De acordo com a CCDR, o aumento “significativo do volume de água a extrair do aquífero” que serve a zona, quantificado em 68%, irá, de acordo com os recursos hídricos subterrâneos disponíveis, “pôr em causa a reserva estratégica para abastecimento público”, nomeadamente em anos se seca.

“De acordo com os recursos hídricos subterrâneos disponíveis, nesta massa de água [Almádena – Odeáxere] o volume de água a extrair do aquífero para rega de 128 hectares de abacates irá pôr em causa a sua sustentabilidade e, consequentemente, também irá pôr em risco a massa de água como reserva estratégica para abastecimento público, nomeadamente em anos secos a extremamente secos” pode ler-se no parecer.
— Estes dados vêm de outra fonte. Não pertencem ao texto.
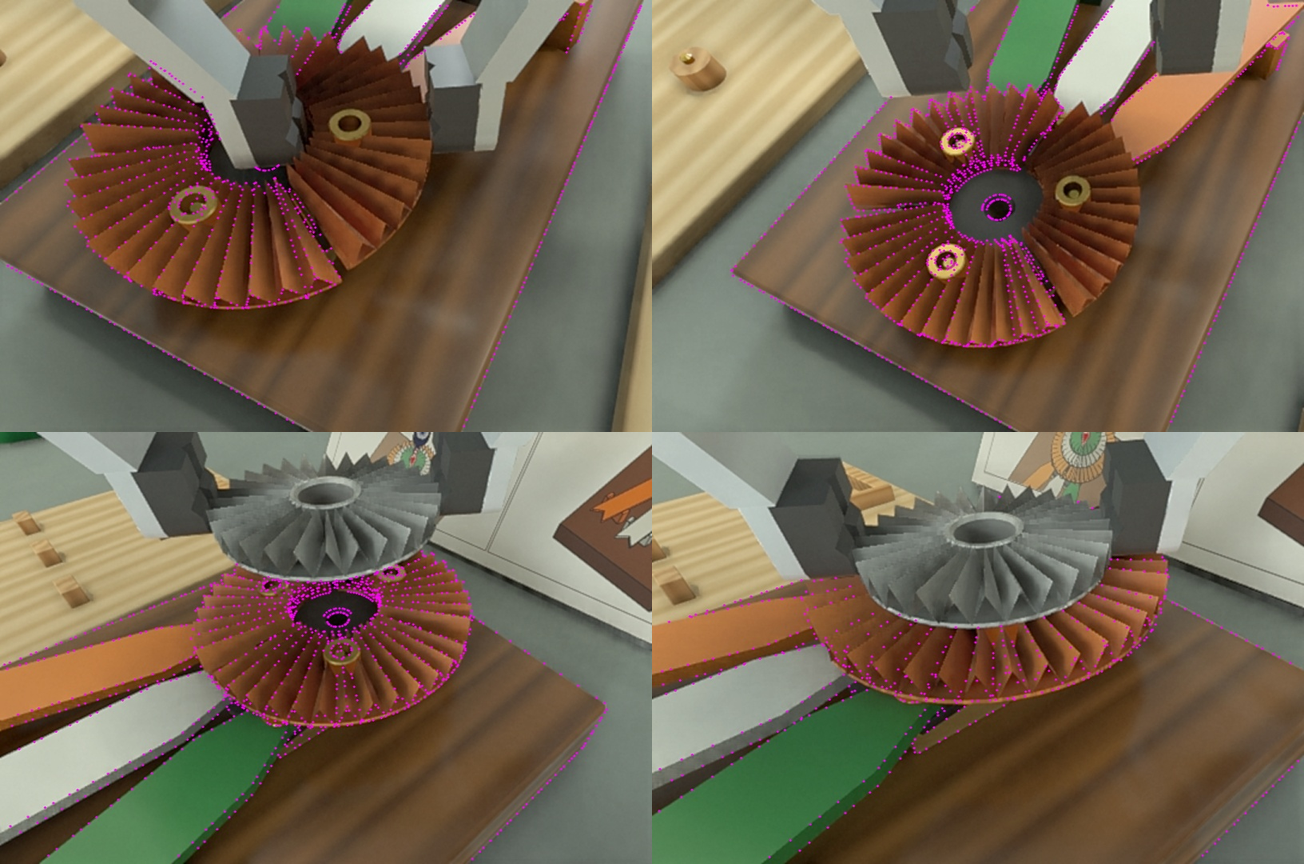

Por outro lado, justifica a CCDR, “as ações implementadas no terreno para a plantação do pomar foram de tal modo lesivas para a linha de água, que terão feito desaparecer as evidências da existência da Ribeira de Espiche”.

O documento, assinado pelo vice-presidente do organismo, José Pacheco, refere que a empresa terá de reconstituir habitats, com a reconversão de 52 hectares da área plantada e reduzir as unidades na área plantada remanescente (com 76 hectares), introduzindo corredores ecológicos expressivos (cerca de 50 metros de largura) em redor de cada unidade até 10 hectares.

O projeto promovido pela empresa Frutineves prevê a utilização de uma área de 128 hectares para a produção de abacates, no concelho de Lagos, distrito de Faro, tendo sido implantado ao longo dos últimos dois anos sob o protesto de cidadãos e associações ambientalistas.

A empresa, que tinha autorização para plantar 76 hectares de abacates, decidiu aumentar a exploração para 128 hectares sem consultar as autoridades, trabalhos de ampliação que motivaram um embargo por parte da CCDR/Algarve, que aplicou ainda uma coima de 12 mil euros por não ter sido acatada a ordem prévia de suspensão da plantação.

No entanto, segundo a CCDR, apesar de o projeto agrícola de produção de abacates “estar em termos formais, devidamente instruído, apresenta, no entanto, impactes ambientais negativos, muito significativos, diretos e indiretos, de magnitude elevada, não minimizáveis e não passíveis de mitigação”.

Considera a entidade que estes são “considerados impeditivos ao desenvolvimento do projeto”, particularmente ao nível dos recursos hídricos, da biodiversidade e das alterações climáticas, pelo que, a Comissão de Avaliação “propôs a emissão de parecer desfavorável ao EIA do “Projeto Agrícola de Produção de Abacates””.

A entidade alerta ainda para o facto de “após o ano 2000” já terem ocorrido “sete secas em Portugal continental.

Não obstante a emissão de parecer desfavorável ao projeto, a DIA aponta que “deverá ser exigido ao proponente a reconstituição da ribeira de Espiche” nos termos propostos no EIA e nos requisitos evidenciados no parecer setorial emitido pela Agência Portuguesa do Ambiente (APA).

O parecer destaca ainda uma posição do Instituto da Conservação da Natureza e das Florestas (ICNF) que afirma não terem sido avaliados os “impactes cumulativos com outras ocupações na área envolvente próxima e alargada” (golfe, citrinos, fotovoltaicos) que “no seu conjunto estão a contribuir de forma significativa para a redução dos sistemas naturais sem que haja uma definição de estratégia que acautele esta situação”.

O instituto realça que o que se constata na área em questão é o “acumular de situações de ocupação do solo com preocupante redução dos habitats naturais”, constatando-se a necessidade premente de “desenvolver medidas que obstem a essa tendência, sendo que os projetos de grande dimensão devem traduzir essa necessidade e constituir uma ferramenta de mudança”.